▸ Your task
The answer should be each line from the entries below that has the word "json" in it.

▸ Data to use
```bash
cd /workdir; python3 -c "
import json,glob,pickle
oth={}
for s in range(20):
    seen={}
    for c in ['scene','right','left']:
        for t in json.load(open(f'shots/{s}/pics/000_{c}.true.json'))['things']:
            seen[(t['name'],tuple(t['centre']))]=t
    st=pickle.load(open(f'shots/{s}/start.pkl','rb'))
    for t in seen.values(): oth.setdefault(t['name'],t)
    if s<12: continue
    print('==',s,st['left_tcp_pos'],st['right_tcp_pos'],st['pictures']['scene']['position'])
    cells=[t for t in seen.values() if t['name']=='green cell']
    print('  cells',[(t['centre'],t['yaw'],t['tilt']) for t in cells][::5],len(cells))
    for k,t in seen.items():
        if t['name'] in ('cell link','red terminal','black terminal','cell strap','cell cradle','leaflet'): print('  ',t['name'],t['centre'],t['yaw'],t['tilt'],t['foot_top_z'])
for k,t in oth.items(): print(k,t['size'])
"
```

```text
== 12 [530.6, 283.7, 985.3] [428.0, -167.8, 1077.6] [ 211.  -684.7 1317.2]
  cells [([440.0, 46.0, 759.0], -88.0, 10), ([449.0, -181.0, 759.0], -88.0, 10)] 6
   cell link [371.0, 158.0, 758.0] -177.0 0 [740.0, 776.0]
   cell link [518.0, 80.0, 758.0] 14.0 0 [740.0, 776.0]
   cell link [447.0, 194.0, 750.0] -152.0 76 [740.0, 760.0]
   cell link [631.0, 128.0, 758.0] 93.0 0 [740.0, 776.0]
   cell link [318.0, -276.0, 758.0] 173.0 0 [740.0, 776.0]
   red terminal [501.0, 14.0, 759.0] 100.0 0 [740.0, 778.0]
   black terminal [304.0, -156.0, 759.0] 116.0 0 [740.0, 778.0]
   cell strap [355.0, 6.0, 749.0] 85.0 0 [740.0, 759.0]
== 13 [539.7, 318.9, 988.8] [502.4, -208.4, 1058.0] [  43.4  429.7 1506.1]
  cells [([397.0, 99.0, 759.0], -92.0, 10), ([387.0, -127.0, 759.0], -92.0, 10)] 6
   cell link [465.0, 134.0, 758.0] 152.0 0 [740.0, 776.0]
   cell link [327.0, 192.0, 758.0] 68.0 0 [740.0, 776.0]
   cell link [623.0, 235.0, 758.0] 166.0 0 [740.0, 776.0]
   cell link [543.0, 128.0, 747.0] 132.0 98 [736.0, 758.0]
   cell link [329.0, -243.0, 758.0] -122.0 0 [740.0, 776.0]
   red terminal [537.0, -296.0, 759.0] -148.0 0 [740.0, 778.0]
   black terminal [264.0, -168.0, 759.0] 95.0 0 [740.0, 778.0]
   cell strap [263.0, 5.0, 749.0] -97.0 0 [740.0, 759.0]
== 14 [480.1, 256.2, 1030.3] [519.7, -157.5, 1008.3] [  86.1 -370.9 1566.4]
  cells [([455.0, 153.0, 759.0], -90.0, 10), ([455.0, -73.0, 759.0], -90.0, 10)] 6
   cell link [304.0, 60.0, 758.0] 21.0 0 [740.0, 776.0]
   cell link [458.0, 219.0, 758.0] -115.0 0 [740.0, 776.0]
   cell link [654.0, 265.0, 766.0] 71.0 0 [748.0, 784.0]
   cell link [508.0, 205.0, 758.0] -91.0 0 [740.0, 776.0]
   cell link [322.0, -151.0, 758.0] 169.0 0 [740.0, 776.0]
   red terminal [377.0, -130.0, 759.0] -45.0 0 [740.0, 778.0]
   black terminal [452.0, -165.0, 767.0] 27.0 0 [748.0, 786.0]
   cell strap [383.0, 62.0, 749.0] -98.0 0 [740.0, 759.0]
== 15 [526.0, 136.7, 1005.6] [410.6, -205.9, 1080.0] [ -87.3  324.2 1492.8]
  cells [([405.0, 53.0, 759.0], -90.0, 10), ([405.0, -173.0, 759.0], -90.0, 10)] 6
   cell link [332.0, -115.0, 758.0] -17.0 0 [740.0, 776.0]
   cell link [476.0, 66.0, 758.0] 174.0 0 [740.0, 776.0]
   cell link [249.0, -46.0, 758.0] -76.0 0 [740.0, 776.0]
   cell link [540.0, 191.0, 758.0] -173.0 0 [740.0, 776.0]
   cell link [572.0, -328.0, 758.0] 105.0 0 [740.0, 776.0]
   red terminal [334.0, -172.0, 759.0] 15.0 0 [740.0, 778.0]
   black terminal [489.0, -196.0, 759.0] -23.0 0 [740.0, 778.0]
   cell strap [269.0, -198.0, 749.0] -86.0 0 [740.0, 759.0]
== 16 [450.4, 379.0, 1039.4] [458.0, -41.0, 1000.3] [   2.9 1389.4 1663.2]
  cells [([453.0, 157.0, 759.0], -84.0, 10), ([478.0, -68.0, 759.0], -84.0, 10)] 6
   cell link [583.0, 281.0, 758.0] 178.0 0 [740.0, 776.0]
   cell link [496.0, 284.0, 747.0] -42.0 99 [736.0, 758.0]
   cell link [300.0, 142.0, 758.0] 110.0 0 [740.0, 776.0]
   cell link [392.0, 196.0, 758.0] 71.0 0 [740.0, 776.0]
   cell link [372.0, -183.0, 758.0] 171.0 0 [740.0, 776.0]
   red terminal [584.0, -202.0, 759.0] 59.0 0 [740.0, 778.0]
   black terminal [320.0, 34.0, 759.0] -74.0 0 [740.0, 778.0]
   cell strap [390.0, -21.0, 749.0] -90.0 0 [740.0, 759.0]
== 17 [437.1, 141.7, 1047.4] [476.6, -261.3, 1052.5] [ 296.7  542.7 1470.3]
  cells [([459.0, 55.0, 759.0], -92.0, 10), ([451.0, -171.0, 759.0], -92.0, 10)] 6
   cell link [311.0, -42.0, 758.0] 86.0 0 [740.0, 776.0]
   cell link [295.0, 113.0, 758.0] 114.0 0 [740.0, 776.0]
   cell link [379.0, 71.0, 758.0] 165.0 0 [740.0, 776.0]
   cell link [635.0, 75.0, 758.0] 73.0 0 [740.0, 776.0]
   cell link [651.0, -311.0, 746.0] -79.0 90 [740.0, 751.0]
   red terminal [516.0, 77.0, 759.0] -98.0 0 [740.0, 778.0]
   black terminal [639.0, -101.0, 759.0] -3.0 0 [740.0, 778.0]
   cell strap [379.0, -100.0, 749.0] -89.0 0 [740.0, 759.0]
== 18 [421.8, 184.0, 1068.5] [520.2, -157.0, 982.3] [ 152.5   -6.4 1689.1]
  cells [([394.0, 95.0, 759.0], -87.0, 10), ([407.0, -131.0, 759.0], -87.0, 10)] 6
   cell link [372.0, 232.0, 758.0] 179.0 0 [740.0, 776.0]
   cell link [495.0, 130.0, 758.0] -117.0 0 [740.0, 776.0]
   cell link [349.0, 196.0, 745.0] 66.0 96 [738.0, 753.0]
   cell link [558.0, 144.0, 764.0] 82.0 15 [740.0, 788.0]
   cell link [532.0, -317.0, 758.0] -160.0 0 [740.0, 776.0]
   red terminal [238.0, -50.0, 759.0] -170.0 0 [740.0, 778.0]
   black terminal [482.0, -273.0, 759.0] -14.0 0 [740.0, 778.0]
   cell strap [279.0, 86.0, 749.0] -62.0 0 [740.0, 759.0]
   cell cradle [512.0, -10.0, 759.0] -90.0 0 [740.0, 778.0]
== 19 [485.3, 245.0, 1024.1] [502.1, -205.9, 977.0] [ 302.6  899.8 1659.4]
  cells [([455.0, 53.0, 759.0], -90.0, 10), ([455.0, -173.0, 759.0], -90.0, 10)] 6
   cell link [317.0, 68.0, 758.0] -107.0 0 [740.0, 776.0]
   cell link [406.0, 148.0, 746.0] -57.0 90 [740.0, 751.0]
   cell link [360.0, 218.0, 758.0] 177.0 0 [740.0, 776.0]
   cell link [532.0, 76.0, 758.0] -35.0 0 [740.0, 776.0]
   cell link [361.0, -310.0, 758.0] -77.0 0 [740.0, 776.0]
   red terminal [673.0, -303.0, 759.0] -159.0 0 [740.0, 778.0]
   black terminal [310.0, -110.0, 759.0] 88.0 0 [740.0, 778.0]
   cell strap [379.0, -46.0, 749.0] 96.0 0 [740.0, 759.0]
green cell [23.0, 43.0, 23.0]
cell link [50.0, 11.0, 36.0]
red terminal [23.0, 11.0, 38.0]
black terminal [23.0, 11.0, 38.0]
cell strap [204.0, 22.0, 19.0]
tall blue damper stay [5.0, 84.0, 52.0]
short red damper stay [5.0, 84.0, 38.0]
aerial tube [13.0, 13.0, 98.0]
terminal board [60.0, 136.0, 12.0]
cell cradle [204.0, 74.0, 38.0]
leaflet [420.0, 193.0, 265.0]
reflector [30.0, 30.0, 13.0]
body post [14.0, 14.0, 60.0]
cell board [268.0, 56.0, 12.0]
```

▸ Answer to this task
import json,glob,pickle
        for t in json.load(open(f'shots/{s}/pics/000_{c}.true.json'))['things']:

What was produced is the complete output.